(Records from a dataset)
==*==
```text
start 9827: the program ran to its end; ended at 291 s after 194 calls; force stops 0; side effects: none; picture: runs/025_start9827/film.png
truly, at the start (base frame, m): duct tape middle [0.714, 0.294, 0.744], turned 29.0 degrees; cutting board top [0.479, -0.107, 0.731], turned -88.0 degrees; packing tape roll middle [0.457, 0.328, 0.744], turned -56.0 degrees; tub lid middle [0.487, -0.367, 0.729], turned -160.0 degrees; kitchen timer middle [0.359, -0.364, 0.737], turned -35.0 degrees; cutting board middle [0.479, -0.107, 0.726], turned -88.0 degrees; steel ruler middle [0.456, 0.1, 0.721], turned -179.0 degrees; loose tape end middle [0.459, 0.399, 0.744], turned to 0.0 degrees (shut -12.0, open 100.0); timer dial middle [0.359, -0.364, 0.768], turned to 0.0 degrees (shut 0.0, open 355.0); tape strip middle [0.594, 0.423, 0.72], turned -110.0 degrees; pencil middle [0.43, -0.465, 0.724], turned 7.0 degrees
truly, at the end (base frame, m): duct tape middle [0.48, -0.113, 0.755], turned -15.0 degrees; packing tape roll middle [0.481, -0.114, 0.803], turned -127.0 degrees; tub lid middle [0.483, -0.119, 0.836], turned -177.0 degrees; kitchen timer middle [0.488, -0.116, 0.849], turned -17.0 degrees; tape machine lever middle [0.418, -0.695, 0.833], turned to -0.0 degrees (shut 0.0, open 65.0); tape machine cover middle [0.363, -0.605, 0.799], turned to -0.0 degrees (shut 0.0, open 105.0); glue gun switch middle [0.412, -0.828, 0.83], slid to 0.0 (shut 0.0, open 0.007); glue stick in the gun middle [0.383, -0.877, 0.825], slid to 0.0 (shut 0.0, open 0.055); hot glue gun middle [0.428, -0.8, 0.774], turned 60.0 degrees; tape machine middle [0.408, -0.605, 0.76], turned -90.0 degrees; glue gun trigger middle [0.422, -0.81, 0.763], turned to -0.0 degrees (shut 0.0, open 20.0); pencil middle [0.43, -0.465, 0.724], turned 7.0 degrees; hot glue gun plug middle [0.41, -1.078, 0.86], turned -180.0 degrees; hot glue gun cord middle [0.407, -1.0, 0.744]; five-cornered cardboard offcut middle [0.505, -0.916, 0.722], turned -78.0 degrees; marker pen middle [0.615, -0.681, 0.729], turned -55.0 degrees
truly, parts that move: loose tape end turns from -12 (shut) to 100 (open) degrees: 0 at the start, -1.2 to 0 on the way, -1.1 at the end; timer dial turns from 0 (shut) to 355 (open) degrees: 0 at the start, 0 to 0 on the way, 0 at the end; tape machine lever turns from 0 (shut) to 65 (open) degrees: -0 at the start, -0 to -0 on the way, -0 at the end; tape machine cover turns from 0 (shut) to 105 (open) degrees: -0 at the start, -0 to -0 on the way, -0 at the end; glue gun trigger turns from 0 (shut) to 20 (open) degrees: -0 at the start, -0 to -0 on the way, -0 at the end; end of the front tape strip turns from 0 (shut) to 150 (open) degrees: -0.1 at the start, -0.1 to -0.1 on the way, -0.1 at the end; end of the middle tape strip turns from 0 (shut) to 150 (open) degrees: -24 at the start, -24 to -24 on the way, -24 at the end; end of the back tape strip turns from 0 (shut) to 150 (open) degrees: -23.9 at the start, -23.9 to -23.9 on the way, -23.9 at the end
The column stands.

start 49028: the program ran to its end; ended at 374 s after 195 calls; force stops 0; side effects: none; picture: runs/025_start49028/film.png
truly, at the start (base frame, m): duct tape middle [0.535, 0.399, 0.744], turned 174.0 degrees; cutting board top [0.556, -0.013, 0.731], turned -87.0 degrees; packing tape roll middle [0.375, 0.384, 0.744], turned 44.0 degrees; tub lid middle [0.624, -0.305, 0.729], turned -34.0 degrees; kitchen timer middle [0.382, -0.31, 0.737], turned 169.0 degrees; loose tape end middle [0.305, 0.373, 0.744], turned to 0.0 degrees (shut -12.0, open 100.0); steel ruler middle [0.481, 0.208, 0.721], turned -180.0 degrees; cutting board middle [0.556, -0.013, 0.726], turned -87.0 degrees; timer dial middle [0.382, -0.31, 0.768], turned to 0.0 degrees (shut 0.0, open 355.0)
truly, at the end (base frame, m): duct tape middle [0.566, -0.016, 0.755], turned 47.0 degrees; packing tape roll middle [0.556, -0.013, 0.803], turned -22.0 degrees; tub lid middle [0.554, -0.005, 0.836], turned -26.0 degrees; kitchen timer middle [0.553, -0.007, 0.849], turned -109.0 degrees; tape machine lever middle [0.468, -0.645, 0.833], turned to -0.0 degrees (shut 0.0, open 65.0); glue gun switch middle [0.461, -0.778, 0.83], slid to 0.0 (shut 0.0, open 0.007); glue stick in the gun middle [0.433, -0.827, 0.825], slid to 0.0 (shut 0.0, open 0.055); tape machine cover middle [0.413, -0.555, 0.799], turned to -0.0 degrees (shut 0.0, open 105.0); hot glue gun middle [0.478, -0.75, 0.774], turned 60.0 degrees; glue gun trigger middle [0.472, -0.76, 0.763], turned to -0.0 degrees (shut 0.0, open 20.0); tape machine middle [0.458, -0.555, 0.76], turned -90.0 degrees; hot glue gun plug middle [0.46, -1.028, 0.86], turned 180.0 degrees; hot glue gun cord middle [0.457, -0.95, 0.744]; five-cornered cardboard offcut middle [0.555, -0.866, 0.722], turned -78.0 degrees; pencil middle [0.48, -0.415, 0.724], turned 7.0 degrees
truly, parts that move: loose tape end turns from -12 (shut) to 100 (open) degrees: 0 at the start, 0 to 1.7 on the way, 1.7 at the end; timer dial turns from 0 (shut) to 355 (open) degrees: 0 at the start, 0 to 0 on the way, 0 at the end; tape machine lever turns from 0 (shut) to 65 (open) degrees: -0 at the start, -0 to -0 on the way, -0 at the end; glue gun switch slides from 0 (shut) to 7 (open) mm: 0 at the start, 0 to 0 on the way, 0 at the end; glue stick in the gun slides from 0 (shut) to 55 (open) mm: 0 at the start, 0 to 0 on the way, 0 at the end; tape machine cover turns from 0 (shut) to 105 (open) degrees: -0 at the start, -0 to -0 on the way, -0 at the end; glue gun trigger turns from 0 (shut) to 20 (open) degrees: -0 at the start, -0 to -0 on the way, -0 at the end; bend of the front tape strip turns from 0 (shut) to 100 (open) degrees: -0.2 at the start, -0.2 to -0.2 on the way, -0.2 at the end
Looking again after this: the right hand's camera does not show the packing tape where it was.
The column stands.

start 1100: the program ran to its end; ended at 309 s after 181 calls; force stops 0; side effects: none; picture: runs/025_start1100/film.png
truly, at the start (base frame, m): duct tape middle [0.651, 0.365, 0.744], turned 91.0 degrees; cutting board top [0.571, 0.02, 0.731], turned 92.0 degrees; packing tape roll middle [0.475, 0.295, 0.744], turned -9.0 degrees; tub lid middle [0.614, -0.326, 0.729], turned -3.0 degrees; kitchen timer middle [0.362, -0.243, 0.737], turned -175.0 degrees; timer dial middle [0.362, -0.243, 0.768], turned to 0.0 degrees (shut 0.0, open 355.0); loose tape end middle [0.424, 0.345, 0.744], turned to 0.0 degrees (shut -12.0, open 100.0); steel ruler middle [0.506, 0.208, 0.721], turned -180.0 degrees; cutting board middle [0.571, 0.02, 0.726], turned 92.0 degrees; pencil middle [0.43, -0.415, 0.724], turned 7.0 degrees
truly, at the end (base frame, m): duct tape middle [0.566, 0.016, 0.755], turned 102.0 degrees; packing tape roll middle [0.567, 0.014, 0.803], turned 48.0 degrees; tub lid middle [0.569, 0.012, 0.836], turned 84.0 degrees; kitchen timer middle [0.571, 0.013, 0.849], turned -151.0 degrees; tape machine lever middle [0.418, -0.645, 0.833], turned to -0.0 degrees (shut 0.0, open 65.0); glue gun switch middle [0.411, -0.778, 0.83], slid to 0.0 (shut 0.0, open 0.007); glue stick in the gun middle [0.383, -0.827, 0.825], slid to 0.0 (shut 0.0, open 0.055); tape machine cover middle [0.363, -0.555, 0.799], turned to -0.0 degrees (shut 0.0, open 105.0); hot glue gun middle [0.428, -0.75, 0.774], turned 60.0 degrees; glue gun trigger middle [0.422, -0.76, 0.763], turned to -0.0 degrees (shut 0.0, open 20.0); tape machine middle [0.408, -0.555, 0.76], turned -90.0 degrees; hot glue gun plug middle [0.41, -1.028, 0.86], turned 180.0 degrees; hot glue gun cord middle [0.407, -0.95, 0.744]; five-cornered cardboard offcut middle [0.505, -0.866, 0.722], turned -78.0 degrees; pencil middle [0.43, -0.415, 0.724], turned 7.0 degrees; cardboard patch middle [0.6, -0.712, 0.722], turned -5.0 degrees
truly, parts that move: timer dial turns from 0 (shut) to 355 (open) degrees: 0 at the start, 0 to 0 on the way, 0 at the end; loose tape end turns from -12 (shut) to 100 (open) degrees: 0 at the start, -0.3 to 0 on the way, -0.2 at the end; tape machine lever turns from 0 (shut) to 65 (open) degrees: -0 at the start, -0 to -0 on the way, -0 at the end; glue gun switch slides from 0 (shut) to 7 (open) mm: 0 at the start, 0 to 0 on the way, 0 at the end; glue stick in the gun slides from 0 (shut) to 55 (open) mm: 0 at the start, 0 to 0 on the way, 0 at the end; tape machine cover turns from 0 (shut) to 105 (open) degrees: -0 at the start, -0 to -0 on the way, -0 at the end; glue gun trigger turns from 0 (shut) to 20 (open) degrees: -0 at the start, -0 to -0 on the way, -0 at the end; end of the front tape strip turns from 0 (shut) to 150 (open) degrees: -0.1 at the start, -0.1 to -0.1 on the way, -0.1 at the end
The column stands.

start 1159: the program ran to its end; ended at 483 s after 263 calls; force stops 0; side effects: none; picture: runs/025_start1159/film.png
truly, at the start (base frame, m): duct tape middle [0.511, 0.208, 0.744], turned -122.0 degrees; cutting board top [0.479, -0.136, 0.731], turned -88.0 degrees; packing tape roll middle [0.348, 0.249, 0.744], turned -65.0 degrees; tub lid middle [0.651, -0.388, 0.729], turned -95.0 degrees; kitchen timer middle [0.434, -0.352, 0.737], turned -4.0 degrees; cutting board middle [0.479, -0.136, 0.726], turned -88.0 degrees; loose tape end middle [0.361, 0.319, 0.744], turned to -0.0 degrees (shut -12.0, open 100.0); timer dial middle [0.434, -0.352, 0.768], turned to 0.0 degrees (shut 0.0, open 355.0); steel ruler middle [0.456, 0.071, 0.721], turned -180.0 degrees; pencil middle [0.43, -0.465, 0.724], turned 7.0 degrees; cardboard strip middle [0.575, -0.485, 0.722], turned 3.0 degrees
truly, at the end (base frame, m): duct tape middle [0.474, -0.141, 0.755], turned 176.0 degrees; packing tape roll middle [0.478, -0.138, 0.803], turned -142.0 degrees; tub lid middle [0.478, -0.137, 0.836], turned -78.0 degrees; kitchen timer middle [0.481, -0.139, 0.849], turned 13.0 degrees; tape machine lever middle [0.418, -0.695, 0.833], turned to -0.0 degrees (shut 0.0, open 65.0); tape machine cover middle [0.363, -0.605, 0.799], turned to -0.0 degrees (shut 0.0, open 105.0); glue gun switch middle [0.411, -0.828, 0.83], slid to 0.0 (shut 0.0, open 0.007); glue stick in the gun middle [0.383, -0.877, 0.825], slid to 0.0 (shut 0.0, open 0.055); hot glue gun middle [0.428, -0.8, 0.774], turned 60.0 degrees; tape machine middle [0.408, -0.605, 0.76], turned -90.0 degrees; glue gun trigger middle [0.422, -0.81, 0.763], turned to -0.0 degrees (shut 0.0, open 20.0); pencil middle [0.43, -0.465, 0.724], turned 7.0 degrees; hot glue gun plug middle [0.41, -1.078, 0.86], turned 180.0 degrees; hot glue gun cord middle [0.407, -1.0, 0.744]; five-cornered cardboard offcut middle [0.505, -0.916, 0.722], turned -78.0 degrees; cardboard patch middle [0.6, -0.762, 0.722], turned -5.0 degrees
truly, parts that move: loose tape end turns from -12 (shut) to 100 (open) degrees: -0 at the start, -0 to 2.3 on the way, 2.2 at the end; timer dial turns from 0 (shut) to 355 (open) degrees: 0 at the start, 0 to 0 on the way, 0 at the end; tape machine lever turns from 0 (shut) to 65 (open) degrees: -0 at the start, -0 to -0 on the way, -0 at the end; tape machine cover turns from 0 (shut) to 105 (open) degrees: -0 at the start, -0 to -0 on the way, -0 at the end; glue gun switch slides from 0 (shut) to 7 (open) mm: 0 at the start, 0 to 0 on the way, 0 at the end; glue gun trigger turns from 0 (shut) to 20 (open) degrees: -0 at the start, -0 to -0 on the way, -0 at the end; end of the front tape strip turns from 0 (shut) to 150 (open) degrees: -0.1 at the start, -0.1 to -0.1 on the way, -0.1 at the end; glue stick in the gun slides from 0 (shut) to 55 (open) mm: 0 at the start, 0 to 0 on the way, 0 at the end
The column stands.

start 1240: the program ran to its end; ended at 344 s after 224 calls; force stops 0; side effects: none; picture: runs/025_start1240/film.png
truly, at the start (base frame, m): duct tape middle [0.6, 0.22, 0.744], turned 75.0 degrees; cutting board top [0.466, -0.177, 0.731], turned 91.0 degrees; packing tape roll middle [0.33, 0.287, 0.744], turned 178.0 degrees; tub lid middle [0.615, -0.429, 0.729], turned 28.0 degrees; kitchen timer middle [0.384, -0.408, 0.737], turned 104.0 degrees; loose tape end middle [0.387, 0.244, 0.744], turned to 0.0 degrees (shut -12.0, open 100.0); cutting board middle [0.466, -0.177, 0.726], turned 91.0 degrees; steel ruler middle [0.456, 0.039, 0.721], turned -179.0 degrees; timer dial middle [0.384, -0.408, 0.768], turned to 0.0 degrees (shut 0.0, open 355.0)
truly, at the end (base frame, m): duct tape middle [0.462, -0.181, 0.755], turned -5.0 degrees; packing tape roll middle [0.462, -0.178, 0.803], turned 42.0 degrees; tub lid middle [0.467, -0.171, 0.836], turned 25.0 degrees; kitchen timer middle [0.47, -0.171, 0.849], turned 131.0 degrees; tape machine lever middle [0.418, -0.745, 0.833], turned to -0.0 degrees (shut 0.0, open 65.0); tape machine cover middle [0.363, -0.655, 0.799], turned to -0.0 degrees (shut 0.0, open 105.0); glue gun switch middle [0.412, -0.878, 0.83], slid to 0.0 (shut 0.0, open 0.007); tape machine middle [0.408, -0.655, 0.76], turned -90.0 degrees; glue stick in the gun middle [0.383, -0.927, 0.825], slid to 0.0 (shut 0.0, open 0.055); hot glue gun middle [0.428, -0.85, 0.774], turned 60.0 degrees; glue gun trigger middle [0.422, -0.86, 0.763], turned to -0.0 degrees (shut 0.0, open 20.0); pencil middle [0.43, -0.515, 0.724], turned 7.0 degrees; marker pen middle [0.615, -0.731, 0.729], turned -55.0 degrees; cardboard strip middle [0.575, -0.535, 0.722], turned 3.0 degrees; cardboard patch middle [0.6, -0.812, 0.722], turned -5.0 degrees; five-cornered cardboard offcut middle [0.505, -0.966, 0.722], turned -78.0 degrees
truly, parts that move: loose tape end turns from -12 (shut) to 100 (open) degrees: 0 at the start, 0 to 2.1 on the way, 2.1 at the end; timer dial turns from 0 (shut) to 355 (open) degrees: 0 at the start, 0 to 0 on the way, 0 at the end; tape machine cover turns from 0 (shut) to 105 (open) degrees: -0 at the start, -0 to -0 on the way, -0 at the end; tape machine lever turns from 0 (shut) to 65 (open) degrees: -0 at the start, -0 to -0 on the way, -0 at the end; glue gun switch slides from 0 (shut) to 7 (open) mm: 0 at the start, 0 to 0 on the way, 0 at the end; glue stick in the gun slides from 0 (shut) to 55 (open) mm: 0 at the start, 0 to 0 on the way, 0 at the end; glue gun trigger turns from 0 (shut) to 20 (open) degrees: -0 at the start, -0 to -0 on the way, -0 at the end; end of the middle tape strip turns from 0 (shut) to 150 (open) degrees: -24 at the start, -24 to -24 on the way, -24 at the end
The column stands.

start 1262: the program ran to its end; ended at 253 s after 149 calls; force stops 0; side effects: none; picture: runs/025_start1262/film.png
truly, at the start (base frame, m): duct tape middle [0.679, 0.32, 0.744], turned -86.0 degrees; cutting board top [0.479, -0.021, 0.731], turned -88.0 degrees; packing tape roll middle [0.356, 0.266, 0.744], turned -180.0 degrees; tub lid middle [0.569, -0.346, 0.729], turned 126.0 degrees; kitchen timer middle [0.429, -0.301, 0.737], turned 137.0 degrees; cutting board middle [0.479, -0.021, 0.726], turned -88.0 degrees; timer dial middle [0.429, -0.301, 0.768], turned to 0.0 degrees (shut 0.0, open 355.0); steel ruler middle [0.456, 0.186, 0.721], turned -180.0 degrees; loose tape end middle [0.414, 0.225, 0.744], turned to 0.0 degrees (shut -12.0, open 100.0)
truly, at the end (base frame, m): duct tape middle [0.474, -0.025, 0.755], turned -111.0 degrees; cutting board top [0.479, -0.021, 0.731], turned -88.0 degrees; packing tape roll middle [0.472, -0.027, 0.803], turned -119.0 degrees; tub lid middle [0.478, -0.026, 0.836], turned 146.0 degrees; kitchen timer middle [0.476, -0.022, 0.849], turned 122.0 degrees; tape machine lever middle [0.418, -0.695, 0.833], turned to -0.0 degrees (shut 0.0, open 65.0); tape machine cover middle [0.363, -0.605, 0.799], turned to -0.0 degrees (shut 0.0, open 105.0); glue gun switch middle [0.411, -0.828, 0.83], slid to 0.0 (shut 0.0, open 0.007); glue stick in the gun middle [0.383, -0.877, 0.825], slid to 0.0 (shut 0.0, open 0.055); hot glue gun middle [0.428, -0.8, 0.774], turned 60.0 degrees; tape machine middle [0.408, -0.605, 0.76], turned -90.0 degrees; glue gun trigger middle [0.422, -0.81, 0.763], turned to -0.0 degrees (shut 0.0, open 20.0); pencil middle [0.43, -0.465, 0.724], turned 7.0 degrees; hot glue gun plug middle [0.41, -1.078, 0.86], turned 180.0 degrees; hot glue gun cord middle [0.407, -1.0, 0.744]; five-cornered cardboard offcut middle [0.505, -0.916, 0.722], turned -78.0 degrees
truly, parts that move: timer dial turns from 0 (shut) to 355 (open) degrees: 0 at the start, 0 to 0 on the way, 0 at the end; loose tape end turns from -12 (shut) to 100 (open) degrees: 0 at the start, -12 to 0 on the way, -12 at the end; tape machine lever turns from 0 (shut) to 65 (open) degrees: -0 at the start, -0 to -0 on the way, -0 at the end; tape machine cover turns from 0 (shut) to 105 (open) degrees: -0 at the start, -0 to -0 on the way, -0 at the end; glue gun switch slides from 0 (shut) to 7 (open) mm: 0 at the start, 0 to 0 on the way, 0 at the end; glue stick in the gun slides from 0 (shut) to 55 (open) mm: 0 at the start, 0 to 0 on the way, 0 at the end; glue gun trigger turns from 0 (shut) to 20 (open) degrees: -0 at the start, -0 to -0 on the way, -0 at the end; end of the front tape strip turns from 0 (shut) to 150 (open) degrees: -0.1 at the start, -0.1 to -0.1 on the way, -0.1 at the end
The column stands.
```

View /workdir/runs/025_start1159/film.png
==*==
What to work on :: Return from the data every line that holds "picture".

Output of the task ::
start 9827: the program ran to its end; ended at 291 s after 194 calls; force stops 0; side effects: none; picture: runs/025_start9827/film.png
start 49028: the program ran to its end; ended at 374 s after 195 calls; force stops 0; side effects: none; picture: runs/025_start49028/film.png
start 1100: the program ran to its end; ended at 309 s after 181 calls; force stops 0; side effects: none; picture: runs/025_start1100/film.png
start 1159: the program ran to its end; ended at 483 s after 263 calls; force stops 0; side effects: none; picture: runs/025_start1159/film.png
start 1240: the program ran to its end; ended at 344 s after 224 calls; force stops 0; side effects: none; picture: runs/025_start1240/film.png
start 1262: the program ran to its end; ended at 253 s after 149 calls; force stops 0; side effects: none; picture: runs/025_start1262/film.png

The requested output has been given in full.